Ángela me pasa el plato de jamón y comenta, tratando de ser amable, que Diana era un encanto. Nicolás dice que prefería a Eva. La encontraba más atractiva. Asiento porque sé a qué se refiere.

 

Eva y yo nos conocimos en el parque una tarde de otoño donde los árboles se balanceaban con el viento para cubrir los senderos de hojas. Congeniamos pronto. Días más tarde se vino a vivir conmigo. Era tan bonita como salvaje. Propensa al mal genio, podía tornarse irascible si algo no cuadraba en sus planes. Llevaba mucho tiempo haciendo lo que le daba la gana. Había vagabundeado durante años con músicos callejeros y hippies errantes. Sin embargo, si estaba de buenas, seducía a todo aquel que pusiera sus ojos en ella. Algunas veces desaparecía dos o tres días y yo me preocupaba pensando en donde podría estar. Volvía, siempre volvía, sin esclarecer sus escapadas. El olor de otros amores, impregnado en su piel, me sacaba de quicio, pero terminé por acostumbrarme a sus ausencias.

No recuerdo con exactitud cuándo se fue definitivamente. Supongo que corrió a la búsqueda de alguien que le procurara la emoción y la aventura que yo no supe darle. Confieso que sentí cierto alivio, aunque también la eché de menos. Cada vez que veía a un grupo de músicos en la calle detenía mis pasos para ver si estaba entre ellos. Pero esto no sucedió. Nunca he tenido la suerte de tropezármela de nuevo.

Ángela piensa que era una colgada. Está segura de que invitaba a amiguitos a casa cuando yo no estaba. Y se ríe porque también se ha achispado con el vino. Supongo que tiene razón. Eva me quitó las ganas de intentarlo de nuevo.

Y ahora, delante de mis amigos, me declaro culpable. ¿Por qué, si no soy el causante, todas han acabado por abandonarme?  Bebo otro sorbo. Supongo que tendré que resignarme a estar solo el resto de mi vida.

Es entonces cuando ellos se miran y sonríen de forma cómplice. Ángela se levanta con prisas y corretea hasta la cocina para volver con una caja enigmática entre las manos. Está envuelta precipitadamente en papel de regalo y adornada con un enorme lazo rojo. Los interrogo con la mirada y ellos me hacen gestos para que la abra.

-Vamos, venga, hombre. 

-Rompe el papel de una vez.

Voy haciendo lo que me dicen mientras oigo sus risitas expectantes. Y al fin descubro a un cachorrillo blanco y peludo que, arropado en una manta, bosteza antes de mirarme con curiosidad. Es una monada, lo reconozco. Tiene unos ojillos pequeños y brillantes que destilan puro amor. 

A pesar de esto, me quedo de una pieza porque nunca he tenido un perro.

-Es para que cambies de tercio – los oigo decir. - Los perros son más fieles y se quedan contigo hasta el fin de sus días. 

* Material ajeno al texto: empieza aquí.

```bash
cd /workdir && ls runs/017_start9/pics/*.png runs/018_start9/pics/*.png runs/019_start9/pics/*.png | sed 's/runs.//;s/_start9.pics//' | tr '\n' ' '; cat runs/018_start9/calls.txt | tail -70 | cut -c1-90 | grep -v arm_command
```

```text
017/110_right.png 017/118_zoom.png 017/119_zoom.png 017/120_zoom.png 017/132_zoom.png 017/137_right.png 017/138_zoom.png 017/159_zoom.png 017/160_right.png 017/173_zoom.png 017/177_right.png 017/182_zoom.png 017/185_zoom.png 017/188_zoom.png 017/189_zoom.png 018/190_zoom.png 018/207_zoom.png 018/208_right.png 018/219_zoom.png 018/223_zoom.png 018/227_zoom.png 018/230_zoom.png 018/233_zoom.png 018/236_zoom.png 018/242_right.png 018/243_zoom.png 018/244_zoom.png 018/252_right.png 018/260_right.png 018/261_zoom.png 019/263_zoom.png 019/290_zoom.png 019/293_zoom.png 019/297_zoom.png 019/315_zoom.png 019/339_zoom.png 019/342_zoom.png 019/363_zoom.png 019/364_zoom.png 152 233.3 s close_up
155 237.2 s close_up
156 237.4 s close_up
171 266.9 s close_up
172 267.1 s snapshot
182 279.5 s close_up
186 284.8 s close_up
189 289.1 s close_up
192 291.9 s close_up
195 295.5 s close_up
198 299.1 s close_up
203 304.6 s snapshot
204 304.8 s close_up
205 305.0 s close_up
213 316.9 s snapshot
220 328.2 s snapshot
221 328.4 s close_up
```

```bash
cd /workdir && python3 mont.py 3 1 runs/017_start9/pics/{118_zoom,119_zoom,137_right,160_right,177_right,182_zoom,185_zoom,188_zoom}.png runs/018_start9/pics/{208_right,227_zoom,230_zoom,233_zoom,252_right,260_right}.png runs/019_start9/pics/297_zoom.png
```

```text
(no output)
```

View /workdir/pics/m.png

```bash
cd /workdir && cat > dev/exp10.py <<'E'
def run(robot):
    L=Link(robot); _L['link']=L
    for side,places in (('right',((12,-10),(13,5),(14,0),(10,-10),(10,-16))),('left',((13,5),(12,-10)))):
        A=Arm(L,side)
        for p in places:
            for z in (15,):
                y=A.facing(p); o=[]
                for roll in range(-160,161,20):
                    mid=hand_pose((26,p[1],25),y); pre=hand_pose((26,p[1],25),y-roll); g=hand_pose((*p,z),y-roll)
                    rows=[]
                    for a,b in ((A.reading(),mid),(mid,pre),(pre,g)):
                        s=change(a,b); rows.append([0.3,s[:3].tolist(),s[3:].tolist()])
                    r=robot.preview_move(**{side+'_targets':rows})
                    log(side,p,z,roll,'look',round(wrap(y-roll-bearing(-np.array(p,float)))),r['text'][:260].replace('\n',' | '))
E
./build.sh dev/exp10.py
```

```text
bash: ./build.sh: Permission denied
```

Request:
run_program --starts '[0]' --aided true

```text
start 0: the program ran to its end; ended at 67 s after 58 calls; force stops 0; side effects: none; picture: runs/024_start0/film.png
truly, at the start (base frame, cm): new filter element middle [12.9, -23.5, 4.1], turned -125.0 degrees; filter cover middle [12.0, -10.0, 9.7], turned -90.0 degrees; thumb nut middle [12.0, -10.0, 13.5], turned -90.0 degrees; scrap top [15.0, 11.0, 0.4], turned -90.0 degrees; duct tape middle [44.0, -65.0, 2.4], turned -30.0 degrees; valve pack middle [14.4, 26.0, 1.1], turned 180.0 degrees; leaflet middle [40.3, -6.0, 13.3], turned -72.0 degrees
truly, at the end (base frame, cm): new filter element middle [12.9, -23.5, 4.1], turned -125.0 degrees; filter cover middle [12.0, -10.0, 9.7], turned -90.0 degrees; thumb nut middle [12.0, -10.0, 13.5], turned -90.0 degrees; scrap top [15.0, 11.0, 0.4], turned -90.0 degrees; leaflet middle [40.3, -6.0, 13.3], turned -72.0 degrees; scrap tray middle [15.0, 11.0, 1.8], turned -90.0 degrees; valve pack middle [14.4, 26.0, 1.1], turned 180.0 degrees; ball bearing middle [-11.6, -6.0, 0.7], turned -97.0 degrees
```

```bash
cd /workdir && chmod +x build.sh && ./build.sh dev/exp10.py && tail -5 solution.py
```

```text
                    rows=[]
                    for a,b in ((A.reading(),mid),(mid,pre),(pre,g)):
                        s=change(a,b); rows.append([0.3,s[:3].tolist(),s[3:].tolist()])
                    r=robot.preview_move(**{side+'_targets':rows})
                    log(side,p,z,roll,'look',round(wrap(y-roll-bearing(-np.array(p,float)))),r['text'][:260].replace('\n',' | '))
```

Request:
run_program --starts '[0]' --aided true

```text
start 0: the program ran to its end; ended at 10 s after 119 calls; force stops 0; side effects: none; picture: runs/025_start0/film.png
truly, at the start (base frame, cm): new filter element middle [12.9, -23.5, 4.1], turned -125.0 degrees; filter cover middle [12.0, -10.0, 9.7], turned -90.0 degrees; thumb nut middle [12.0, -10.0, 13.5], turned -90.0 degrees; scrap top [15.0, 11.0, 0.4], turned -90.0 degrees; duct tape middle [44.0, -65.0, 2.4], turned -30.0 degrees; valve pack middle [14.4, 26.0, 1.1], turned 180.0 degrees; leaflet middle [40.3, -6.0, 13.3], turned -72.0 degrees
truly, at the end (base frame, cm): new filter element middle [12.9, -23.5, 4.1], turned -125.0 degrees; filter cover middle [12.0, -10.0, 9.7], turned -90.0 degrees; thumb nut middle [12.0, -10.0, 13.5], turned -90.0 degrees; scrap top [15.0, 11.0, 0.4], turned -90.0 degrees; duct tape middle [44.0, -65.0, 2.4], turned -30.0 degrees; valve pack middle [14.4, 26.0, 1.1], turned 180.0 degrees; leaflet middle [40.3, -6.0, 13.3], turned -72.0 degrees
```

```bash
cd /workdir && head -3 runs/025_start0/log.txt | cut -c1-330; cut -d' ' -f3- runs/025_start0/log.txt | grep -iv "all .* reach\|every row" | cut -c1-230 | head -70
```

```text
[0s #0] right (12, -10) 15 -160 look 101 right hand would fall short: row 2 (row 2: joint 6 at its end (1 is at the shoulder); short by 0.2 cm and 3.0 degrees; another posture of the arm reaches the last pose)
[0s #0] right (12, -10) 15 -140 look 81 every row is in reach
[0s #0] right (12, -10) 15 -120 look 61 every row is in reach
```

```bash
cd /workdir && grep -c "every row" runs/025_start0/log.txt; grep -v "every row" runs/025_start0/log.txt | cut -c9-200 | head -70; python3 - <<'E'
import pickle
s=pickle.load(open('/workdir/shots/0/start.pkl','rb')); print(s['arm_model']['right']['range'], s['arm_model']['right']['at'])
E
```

Los miro esperando que terminen por gritar, alborozados, que es una broma y que el animalito es un nuevo miembro de su familia. Pero no, cuando observo sus caras comprendo que van en serio.
No sé qué decir. Estoy algo borracho. El perrito me está lamiendo una mano con gesto inocente. Los otros dos continúan mirándome ilusionados, esperando mi reacción. Se supone que yo tendría que sonreír y darles las gracias, pero no me sale ningún gesto especial mientras comienzo a oír un sutil sonido tras la ventana. Es un maullido, un dulce maullido que parece dirigirse a mí.  
Antes de que puedan detenerme, salgo del piso a la calle con la esperanza de que todo irá mejor esta vez. La llamaré Patty y la llevaré a casa enseguida.